Presumably when prewett said "When the Japanese imported it, they used the characters much more phonetically," they meant onyomi. (Perhaps they didn't know about kunyomi.) When they say, "but the characters got assigned to the Japanese pronunciation of the word," that is mostly wrong as a description of how Japanese writing uses kanji today, but I think that is the process from which kana came: https://en.m.wikipedia.org/wiki/Man%27y%C5%8Dgana and apparently it isn't quite extinct: https://en.m.wikipedia.org/wiki/Ateji

There are kanji less obscure than 論. There are some that are so common that even I know them. It is in the 6th grade jōyō kanji, but I doubt it's in the top 1000 most common characters in Japanese, maybe not even the top 2000. You could probably guess that 侖 is the phonetic, and 論 is a Chinese loanword so that might help, but by itself that's an even less common character, so you probably won't know it if you don't know 論. 侖 occurs as a phonetic in 倫 and 輪, but that's no help, because there it's "rin" instead of "ron". Did anyone guess "rin"?

"Sus" actually is "sub"! As in "look up to". From below, I guess, like the South Wind. Just as an overseer or supervisor sees from above rather than seeing something above him.

thaumasiotes 2 days ago | parent [-]

The word for lemon, 檸檬, that I mentioned above is a recent ateji. The characters come from some southern Chinese language borrowing the word "lemon" from English. The Mandarin pronunciation follows the characters, resulting in ningmeng, something just different enough that English speakers are unlikely to notice the connection.

The Japanese word for the fruit is also borrowed from English, resulting in the much closer レモン remon. But the spelling is borrowed from Chinese (when kanji are used at all), despite the pronunciation coming from elsewhere.

> There are kanji less obscure than 論. There are some that are so common that even I know them.
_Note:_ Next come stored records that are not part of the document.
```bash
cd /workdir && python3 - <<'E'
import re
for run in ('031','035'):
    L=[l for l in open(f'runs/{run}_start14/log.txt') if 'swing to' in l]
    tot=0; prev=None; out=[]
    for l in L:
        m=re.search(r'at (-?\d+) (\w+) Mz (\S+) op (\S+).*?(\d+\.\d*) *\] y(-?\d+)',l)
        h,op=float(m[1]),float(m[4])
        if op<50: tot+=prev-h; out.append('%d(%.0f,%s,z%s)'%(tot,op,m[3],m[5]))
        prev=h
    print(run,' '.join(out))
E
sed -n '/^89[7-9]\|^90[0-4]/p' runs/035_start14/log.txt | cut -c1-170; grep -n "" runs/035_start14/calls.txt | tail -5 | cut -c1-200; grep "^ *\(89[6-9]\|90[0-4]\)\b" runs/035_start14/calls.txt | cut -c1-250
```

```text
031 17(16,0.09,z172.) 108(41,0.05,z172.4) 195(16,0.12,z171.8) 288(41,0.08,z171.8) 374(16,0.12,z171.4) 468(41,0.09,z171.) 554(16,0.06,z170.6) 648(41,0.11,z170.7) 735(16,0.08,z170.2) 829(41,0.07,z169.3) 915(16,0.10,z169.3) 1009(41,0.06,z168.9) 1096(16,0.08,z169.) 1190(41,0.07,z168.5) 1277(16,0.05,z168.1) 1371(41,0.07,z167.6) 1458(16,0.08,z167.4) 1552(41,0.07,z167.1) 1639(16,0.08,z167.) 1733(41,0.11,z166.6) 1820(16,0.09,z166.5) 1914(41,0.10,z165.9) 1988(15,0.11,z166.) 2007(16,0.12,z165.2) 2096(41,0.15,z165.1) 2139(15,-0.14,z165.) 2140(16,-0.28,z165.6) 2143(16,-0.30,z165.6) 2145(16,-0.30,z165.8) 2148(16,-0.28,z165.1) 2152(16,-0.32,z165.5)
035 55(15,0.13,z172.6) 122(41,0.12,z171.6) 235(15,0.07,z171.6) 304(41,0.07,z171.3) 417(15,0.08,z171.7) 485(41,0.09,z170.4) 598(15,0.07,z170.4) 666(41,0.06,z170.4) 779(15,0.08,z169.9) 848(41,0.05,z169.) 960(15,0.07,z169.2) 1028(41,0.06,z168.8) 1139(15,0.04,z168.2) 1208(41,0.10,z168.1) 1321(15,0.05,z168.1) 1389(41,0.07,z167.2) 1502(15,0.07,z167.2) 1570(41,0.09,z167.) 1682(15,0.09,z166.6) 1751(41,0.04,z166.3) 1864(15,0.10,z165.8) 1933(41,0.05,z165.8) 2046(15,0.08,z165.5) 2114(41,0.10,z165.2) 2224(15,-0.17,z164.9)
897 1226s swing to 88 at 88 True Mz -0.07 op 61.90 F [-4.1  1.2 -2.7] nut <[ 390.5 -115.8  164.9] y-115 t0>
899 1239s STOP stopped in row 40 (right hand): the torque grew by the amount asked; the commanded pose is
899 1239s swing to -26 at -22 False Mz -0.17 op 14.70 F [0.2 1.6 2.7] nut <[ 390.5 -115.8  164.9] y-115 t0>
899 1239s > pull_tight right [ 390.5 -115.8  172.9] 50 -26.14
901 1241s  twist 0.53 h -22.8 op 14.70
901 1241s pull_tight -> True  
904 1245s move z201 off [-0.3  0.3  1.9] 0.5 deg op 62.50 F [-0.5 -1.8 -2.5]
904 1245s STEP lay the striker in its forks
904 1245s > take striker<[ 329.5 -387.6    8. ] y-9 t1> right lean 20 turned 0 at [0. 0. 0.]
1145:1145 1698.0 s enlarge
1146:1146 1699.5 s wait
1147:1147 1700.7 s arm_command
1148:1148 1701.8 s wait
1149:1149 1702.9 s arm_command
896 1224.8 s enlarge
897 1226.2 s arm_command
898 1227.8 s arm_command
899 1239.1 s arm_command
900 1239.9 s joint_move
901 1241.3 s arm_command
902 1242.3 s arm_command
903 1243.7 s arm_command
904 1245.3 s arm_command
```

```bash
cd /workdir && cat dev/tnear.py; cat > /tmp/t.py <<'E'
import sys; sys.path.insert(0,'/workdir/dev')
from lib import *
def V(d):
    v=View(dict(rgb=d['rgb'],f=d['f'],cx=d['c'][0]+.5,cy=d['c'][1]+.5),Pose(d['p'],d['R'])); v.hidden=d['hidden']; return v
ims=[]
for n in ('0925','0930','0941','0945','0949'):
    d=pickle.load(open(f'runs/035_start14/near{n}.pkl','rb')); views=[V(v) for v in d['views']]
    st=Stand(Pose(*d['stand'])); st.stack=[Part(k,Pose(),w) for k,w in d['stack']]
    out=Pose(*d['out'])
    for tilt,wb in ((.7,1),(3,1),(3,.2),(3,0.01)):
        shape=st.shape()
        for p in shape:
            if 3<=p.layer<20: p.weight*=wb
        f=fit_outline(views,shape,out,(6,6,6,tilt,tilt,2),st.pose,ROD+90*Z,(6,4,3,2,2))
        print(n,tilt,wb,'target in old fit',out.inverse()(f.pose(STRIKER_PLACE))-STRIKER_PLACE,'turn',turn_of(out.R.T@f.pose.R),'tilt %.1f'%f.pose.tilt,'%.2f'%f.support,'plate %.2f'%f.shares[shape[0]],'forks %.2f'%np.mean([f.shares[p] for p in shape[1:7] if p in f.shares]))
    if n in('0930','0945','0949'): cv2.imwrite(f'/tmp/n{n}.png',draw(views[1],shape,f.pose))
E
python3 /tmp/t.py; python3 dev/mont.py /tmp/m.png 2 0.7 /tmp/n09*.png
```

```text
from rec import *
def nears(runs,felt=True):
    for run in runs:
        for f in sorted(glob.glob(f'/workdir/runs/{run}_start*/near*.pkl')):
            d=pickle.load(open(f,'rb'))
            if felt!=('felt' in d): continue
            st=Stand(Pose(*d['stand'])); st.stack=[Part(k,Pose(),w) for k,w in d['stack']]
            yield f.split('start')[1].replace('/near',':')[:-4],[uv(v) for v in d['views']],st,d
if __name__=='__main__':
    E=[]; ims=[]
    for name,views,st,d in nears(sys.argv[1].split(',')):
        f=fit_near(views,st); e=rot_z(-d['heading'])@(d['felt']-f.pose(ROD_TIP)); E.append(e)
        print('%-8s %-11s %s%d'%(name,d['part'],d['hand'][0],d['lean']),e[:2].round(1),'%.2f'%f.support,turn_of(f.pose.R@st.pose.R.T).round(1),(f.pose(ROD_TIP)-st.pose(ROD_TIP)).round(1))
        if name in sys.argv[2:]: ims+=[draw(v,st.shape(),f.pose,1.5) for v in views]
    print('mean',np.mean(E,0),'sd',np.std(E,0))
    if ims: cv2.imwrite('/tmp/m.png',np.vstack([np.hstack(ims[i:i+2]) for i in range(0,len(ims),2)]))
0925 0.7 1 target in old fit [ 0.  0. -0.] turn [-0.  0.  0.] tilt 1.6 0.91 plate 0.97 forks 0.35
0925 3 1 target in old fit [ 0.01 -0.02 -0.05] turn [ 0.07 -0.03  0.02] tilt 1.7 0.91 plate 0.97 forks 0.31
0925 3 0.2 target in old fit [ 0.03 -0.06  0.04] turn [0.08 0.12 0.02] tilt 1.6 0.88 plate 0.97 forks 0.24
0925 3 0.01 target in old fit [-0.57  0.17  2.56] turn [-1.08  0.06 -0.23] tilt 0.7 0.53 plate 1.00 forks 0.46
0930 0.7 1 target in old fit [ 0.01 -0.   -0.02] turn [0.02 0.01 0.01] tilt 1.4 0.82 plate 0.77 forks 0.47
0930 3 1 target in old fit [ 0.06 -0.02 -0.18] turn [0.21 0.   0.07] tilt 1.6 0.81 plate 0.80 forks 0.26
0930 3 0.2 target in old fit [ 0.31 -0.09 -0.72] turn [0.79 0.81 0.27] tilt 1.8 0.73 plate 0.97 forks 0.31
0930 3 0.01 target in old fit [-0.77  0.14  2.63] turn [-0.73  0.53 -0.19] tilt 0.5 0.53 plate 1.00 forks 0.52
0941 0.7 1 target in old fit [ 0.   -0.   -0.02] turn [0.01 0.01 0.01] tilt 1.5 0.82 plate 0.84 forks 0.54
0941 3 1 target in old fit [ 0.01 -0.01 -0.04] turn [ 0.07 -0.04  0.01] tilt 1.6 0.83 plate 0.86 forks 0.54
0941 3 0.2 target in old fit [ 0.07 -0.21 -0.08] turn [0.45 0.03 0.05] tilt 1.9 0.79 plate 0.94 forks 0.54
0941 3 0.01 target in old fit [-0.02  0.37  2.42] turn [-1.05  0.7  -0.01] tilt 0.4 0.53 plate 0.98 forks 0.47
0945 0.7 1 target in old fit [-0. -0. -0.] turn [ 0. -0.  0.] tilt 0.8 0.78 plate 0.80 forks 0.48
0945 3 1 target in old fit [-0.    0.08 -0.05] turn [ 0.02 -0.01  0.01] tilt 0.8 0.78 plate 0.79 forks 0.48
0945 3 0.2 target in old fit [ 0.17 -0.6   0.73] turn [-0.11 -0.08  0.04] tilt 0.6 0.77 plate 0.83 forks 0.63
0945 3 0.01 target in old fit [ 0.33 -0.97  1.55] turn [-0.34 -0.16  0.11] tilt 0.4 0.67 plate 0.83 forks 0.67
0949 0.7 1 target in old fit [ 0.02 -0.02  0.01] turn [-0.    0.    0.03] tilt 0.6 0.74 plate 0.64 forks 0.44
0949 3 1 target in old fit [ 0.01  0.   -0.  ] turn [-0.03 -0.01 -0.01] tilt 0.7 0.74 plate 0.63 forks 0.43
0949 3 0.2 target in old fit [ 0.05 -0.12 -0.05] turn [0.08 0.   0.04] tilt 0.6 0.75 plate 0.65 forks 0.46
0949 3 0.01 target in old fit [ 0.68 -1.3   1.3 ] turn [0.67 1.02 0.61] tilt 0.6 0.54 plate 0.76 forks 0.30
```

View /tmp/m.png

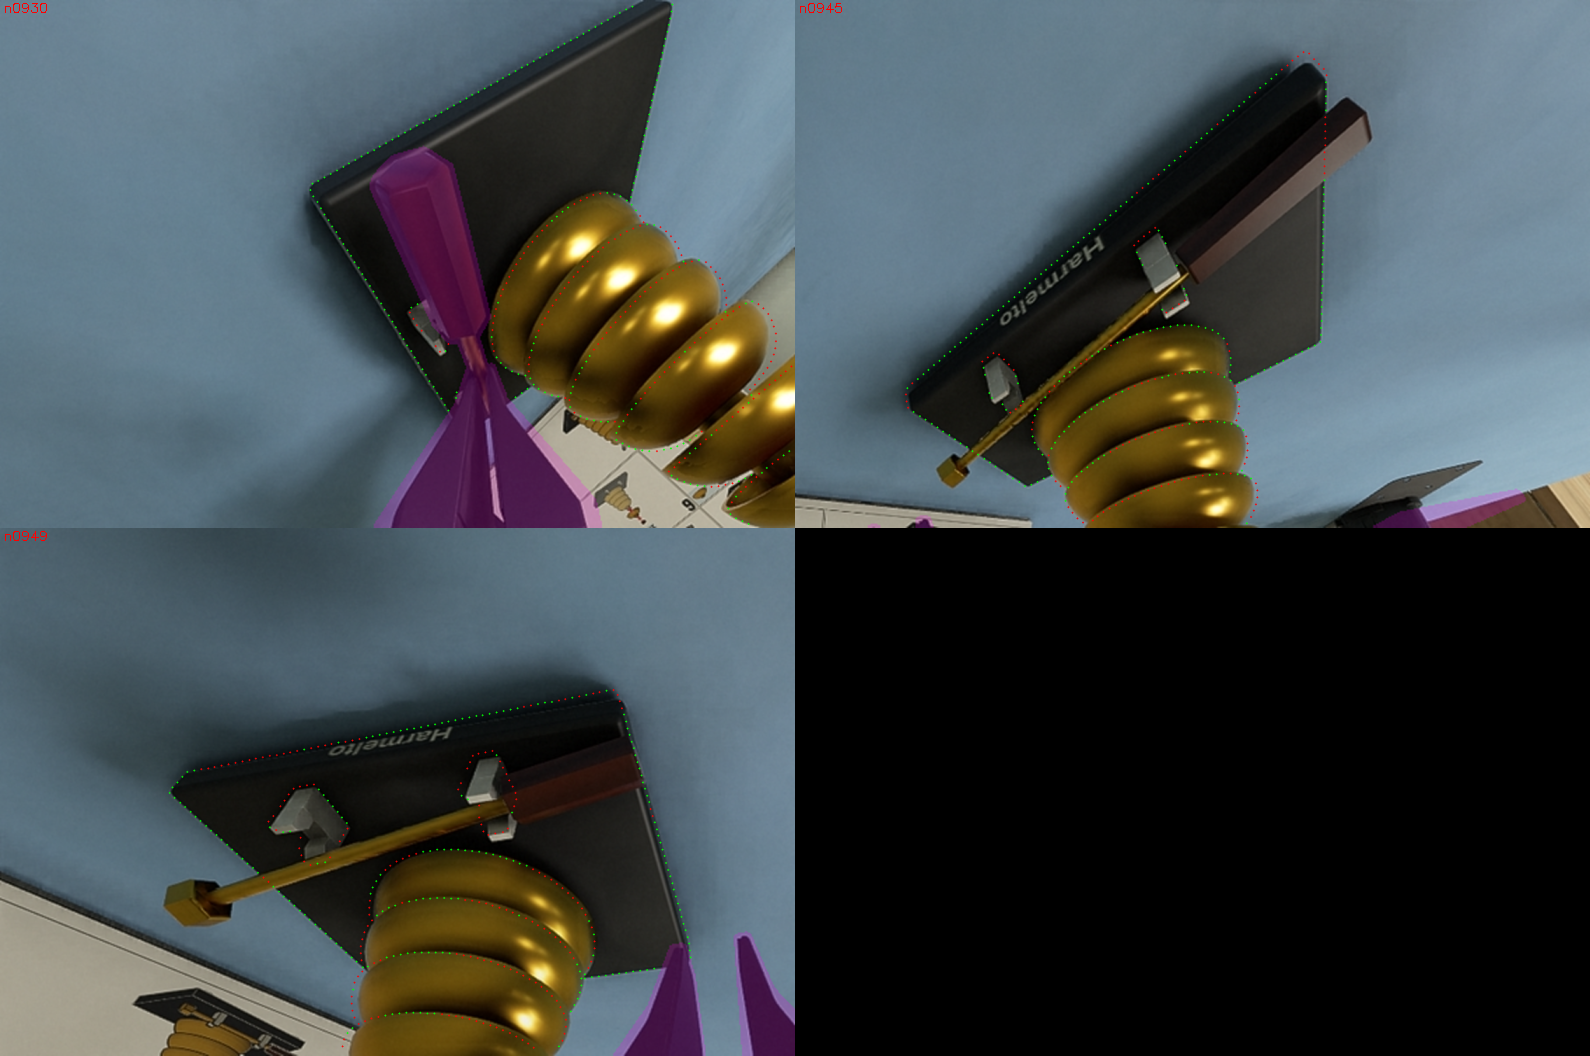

It is in the 6th grade jōyō kanji, but I doubt it's in the top 1000 most common characters in Japanese, maybe not even the top 2000. You could probably guess that 侖 is the phonetic

It's not an especially common character in Chinese either, though it is part of some common words like 讨论. (论 is the simplified form of 論.) But frequency of occurrence isn't the only way you can fail to be obscure. I call this one of the least obscure characters in existence because it is the name of the most prominent Confucian work, the one conventionally titled Analects in English, 論語 "discussions".

Consider that "spangled" is not a word in common use in the USA, but Americans can be expected to recognize it anyway.

> Did anyone guess "rin"?

I don't remember.

> Presumably when prewett said "When the Japanese imported it, they used the characters much more phonetically," they meant onyomi. (Perhaps they didn't know about kunyomi.) When they say, "but the characters got assigned to the Japanese pronunciation of the word," that is mostly wrong as a description of how Japanese writing uses kanji today

I read prewett very differently than you do. To me, when he says "the characters got assigned to the Japanese pronunciation of the word", he is referring to kunyomi. I don't think that's wrong as a description of how Japanese writing uses kanji today. But I do think it's wrong to describe that use as "much more phonetic" than the Chinese writing system. I see it as much less phonetic.

kragen 2 days ago | parent [-]

I didn't know about 檸檬! Is that Meiji-era?

Hmm, I was probably working too hard to interpret prewett's comment as something sensible.